The film feels similar to Abduction in that it’s a starring vehicle designed for someone who actually has screen presence and charisma, which Lautner is showing he doesn’t have in spades. It tries to hit all the right moments, has an eerily similar tone and a shoe-horned love interest to boot. It feels designed to try and maximize Lautner’s looks and physicality but unfortunately it winds up being a fairly pedestrian action film that rightfully will be in the Wal-Mart discount bin sometime in the next month or so. And it’s not because of a fairly terrible performance from its star … but it doesn’t help the film’s general “bad action film that isn’t enjoyably bad, just bad” vibe that Lautner just doesn’t have it in him to be the sort of action star he’s clearly being pegged to be.

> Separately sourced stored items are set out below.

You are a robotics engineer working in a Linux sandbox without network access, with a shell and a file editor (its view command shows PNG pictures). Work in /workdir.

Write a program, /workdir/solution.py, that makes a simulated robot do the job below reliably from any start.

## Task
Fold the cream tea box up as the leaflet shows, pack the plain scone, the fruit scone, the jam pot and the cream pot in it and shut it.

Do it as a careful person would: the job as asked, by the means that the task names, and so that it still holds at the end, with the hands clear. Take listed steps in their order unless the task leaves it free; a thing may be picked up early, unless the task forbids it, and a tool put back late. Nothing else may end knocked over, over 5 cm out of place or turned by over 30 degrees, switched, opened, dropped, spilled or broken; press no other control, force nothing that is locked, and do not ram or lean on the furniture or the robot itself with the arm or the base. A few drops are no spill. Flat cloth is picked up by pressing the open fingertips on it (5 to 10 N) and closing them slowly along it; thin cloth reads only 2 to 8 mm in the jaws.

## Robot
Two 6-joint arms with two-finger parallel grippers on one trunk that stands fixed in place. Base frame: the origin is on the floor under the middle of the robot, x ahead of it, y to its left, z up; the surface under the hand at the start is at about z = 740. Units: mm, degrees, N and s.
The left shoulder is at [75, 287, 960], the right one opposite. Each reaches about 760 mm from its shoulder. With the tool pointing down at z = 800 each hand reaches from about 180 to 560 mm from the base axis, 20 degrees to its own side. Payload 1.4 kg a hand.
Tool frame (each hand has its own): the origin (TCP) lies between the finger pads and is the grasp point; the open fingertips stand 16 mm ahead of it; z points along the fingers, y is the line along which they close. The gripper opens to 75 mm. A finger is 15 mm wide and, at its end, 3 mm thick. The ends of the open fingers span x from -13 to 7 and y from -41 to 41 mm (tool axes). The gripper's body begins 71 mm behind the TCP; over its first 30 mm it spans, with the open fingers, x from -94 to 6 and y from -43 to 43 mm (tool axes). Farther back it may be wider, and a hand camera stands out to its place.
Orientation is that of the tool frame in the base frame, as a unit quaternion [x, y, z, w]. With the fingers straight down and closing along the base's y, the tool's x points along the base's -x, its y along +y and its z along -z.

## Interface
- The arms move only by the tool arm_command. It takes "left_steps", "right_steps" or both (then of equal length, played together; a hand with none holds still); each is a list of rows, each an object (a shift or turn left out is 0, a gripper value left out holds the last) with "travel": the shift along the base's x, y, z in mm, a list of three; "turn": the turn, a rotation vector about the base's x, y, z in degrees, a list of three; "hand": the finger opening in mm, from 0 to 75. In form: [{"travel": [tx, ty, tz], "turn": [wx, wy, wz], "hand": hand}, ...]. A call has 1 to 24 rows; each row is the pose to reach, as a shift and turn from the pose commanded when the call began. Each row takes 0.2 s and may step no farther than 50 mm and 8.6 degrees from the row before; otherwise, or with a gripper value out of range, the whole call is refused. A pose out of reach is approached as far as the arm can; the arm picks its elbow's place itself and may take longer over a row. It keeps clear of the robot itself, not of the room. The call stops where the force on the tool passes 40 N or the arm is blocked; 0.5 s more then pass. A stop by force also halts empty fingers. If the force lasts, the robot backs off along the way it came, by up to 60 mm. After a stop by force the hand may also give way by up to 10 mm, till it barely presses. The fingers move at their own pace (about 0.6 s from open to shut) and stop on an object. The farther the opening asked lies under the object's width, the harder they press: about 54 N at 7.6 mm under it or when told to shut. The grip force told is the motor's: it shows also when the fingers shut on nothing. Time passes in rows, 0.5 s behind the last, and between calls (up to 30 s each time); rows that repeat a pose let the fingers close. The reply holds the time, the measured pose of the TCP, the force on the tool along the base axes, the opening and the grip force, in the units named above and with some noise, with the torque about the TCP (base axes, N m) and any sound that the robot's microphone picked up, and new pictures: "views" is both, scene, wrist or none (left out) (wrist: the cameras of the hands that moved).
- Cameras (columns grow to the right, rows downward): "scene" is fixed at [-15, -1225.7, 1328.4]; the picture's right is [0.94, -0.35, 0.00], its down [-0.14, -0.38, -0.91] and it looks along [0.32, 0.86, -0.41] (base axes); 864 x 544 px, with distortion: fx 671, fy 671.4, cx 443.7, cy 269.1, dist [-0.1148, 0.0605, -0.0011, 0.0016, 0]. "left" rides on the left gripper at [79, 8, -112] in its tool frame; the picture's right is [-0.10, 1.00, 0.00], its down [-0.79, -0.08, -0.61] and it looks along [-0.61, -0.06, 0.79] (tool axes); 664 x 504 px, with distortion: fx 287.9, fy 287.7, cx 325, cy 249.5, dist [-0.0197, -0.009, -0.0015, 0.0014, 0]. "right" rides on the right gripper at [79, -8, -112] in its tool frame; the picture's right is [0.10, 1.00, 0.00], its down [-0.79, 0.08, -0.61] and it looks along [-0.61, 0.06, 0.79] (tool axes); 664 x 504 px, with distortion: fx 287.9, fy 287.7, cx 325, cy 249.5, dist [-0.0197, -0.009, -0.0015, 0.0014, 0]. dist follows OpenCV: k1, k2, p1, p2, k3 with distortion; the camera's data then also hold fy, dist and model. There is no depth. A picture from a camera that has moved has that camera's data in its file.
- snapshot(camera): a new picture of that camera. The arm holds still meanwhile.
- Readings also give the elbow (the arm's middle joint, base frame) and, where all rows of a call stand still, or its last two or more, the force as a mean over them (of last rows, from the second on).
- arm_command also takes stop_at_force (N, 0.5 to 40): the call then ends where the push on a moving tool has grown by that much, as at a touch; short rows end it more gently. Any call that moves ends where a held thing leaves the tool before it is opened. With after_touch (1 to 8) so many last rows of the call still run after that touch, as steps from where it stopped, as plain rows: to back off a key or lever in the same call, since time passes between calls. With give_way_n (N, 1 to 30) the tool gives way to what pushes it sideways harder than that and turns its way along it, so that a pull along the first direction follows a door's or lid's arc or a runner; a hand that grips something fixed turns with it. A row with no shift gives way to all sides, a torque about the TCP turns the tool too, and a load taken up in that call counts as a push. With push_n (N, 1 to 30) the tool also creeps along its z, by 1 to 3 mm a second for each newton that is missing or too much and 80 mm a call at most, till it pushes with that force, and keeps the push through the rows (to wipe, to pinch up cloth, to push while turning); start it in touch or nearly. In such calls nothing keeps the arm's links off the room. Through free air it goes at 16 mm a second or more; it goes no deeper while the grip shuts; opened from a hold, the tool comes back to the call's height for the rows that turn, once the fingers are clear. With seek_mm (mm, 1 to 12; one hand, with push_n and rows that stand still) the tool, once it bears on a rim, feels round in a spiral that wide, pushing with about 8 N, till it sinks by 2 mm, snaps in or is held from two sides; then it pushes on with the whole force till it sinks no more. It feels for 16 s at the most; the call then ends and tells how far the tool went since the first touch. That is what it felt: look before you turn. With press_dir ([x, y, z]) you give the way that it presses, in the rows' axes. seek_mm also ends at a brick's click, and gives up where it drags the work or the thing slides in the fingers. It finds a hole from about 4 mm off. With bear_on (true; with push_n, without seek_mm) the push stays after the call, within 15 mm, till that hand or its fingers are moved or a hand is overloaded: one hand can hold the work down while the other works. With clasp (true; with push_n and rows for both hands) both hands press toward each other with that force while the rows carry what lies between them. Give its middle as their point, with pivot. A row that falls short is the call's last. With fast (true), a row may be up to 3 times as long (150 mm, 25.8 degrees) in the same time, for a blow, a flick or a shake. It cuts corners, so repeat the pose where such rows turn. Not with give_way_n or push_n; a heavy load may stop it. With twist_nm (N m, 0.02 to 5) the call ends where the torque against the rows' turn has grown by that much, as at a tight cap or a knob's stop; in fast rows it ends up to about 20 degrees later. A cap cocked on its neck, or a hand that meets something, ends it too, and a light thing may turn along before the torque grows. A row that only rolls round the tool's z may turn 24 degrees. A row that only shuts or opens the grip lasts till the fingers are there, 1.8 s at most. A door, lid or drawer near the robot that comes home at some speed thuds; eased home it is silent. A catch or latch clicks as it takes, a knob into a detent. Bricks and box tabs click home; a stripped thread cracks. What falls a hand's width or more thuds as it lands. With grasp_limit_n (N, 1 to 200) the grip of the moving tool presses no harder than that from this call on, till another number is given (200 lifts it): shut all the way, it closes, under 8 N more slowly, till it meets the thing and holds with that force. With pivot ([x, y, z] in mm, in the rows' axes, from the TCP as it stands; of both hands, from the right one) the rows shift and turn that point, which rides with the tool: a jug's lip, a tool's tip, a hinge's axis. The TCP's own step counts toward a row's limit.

Lautner may have seemed like a star in the Twilight franchise, and there may be time to turn him into one, but so far being in the sort of physical action role is not something he has the skillset for. He has everything you’d want in a burgeoning action star; he’s handsome, has the proper physique and can handle the physicality of these sorts of parts effortlessly. He just doesn’t have that megawatt star power to carry the film in a way that’s meaningful.

It doesn’t help that he isn’t all that good of an actor, too, but it’s what was understood during the Twilight franchise about Lautner. He was a horrible actor giving a terrible performance but it melded in with the generic awfulness that entailed it all. Now, where he’s expected to at least be passable, he’s still the same level of awful and it stands out noticeably. He’s still with a fairly poor cast but the power of Twilight is that it had a Rocky Horror level of camp that made it passable. Anyone trying to do more than ham it up would’ve stood out and actual, quality actors like Anna Kendrick and Michael Sheen were given a pass because of the phrase “It’s Twilight.”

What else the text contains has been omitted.